As I said earlier, I think the most impressive thing about Christina Lee’s work is that she seems to be a real storyteller in the tradition of the masters of short fiction. Her characters’ motivations are clear and relatable and lead right to the actions they take and their consequences. They aren’t just purely farce or improvised magical realism or autobio, all of which are great but involve a lot of ways of dealing with the confounding logic of having to craft stories. With few exceptions, the stories follow a hard, linear logic. Things don’t just happen because “in comics anything can happen”, there’s a respect paid to the laws of the world these characters operate in.

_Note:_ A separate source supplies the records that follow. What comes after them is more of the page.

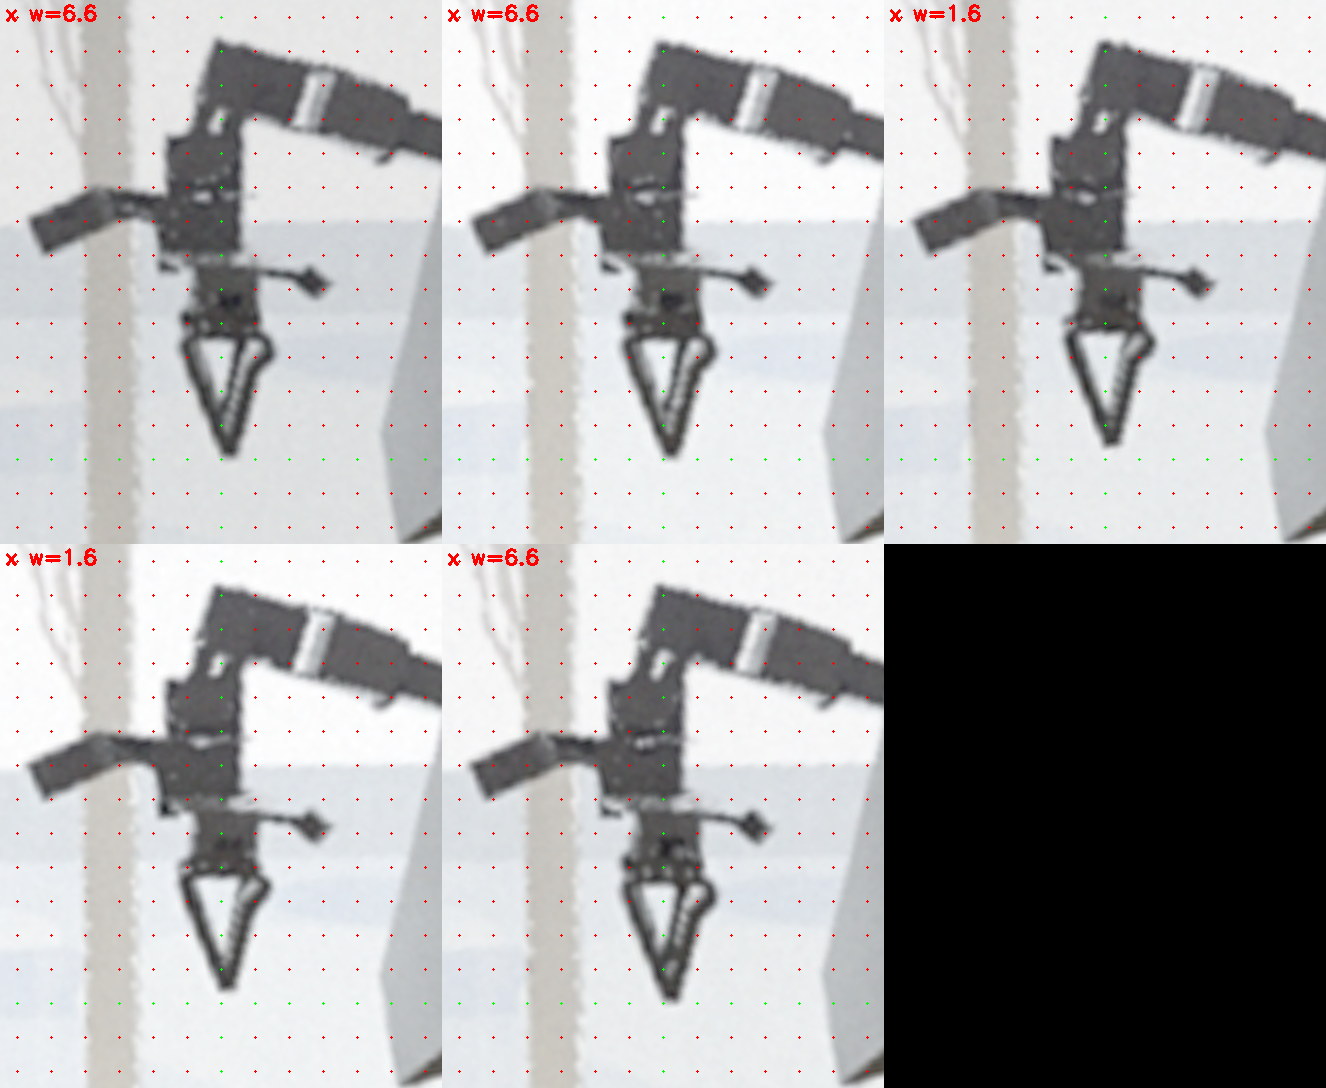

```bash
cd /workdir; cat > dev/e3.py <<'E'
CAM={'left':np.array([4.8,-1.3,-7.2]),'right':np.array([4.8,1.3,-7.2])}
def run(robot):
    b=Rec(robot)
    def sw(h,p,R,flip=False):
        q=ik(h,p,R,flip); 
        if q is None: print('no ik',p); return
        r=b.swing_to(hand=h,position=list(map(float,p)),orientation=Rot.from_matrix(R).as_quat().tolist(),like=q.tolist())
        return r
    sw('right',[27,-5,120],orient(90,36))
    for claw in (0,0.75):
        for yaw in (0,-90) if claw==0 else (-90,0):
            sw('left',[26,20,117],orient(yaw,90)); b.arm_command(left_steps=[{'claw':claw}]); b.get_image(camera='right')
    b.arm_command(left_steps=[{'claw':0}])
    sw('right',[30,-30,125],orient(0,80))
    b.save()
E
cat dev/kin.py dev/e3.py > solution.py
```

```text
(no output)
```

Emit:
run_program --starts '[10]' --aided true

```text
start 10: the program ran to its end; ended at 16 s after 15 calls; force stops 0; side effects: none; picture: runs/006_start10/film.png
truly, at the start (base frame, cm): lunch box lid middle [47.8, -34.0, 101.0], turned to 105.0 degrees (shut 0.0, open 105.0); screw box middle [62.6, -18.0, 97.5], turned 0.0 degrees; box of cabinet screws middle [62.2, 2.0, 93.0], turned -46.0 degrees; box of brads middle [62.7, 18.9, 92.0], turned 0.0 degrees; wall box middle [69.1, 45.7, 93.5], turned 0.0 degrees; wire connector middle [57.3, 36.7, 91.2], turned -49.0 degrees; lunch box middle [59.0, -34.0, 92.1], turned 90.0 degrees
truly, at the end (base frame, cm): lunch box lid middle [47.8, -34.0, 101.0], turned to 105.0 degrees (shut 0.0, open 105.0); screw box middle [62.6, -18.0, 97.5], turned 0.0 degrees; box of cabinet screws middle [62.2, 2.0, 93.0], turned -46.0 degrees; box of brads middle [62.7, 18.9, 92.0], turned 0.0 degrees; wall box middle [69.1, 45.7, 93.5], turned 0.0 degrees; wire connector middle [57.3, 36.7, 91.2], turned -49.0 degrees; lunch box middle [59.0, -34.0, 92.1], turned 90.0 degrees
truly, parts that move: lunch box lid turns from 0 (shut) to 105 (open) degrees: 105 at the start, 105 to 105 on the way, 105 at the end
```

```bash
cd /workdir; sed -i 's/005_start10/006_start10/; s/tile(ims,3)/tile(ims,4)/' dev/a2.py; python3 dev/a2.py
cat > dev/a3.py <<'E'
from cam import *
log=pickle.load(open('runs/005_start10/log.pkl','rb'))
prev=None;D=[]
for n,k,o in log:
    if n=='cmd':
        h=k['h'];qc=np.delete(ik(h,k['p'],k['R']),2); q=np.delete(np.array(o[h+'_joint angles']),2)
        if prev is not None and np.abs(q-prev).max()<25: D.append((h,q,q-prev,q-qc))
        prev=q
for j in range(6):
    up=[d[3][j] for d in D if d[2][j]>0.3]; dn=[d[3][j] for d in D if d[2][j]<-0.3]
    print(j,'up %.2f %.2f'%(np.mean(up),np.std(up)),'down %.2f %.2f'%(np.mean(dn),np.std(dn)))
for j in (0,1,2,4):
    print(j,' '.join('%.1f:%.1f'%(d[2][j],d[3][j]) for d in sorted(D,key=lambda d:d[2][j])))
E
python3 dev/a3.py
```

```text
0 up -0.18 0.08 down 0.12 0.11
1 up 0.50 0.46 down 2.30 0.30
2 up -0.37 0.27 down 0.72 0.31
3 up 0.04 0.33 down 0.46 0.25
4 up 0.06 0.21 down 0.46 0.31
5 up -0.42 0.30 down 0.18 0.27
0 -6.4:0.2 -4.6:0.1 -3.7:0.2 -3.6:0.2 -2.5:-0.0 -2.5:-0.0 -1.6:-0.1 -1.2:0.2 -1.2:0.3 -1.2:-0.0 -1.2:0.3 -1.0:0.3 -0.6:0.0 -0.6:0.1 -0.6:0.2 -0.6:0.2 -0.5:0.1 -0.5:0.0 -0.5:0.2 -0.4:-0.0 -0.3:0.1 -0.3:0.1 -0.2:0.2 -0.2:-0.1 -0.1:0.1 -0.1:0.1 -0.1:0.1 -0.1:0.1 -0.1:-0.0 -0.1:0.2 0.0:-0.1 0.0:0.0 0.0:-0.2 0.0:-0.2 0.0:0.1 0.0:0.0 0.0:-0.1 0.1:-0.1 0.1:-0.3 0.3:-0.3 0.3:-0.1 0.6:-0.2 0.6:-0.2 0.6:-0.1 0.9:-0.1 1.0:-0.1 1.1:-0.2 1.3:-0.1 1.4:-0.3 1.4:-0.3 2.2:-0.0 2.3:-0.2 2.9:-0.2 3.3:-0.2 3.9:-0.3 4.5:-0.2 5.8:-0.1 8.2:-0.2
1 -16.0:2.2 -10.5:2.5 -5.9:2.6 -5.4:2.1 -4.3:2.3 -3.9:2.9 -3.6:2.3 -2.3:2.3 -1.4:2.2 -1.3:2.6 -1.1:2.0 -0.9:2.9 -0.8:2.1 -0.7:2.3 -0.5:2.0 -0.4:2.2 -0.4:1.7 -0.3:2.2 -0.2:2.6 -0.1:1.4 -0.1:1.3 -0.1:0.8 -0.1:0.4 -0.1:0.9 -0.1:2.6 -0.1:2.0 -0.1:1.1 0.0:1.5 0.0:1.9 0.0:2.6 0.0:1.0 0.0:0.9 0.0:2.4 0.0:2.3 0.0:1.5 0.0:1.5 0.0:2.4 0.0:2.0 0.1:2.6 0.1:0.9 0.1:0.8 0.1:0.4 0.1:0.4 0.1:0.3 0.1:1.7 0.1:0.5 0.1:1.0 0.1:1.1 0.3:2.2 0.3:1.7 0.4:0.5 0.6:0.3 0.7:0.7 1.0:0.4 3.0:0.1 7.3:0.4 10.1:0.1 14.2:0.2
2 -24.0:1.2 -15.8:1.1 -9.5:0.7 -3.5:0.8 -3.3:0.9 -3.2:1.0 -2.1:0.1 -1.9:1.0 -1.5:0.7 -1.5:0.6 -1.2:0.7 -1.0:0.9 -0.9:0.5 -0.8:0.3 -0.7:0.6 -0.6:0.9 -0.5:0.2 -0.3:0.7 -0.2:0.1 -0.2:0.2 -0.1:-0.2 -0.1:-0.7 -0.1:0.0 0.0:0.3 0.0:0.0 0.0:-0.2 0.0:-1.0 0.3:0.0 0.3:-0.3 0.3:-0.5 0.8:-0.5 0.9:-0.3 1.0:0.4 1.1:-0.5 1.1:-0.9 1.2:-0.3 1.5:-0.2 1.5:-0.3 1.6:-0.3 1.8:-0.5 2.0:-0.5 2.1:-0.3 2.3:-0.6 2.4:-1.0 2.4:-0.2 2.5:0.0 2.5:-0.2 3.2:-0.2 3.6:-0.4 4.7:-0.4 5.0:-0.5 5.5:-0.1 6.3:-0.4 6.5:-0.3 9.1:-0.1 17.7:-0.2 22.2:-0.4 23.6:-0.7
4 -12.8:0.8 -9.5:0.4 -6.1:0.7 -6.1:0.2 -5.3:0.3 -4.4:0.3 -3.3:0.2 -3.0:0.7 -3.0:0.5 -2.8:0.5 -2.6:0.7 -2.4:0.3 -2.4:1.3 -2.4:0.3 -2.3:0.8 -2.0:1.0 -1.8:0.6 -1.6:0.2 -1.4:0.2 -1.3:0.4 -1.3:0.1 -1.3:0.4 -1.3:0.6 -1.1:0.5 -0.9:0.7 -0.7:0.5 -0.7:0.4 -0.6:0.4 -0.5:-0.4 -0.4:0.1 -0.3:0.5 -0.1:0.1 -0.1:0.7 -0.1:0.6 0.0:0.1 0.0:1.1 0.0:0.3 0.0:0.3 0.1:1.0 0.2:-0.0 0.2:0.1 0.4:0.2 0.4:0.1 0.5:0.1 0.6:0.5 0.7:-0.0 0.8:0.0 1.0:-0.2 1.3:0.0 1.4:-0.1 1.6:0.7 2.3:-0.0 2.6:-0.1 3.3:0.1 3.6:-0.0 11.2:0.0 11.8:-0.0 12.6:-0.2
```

Lee’s newest work, Object, is a meditation on goals and the sense of bodies as objects. It’s told from a male character’s point of view, a middle-aged man reflecting on the incompleteness and the lack of freedom that society has offered him. Object misses some of the sense of tragedy and over-the-top outrageousness of some of the earlier stories, replacing it with a shoe-gaze quality that aims for a different part of a reader’s response center. The same command of structure, color, and exploration of fragmented sexuality is there and it makes me inclined toward the upcoming collection this will be a part of.
Christina Lee has introduced an authentic new art into this tiny cultural tributary we live in, one surrounded by a largely hellish and destabilizing American moment. Despite the enormity of the chaos around us, her books still manage to carve out their space and assert their significance.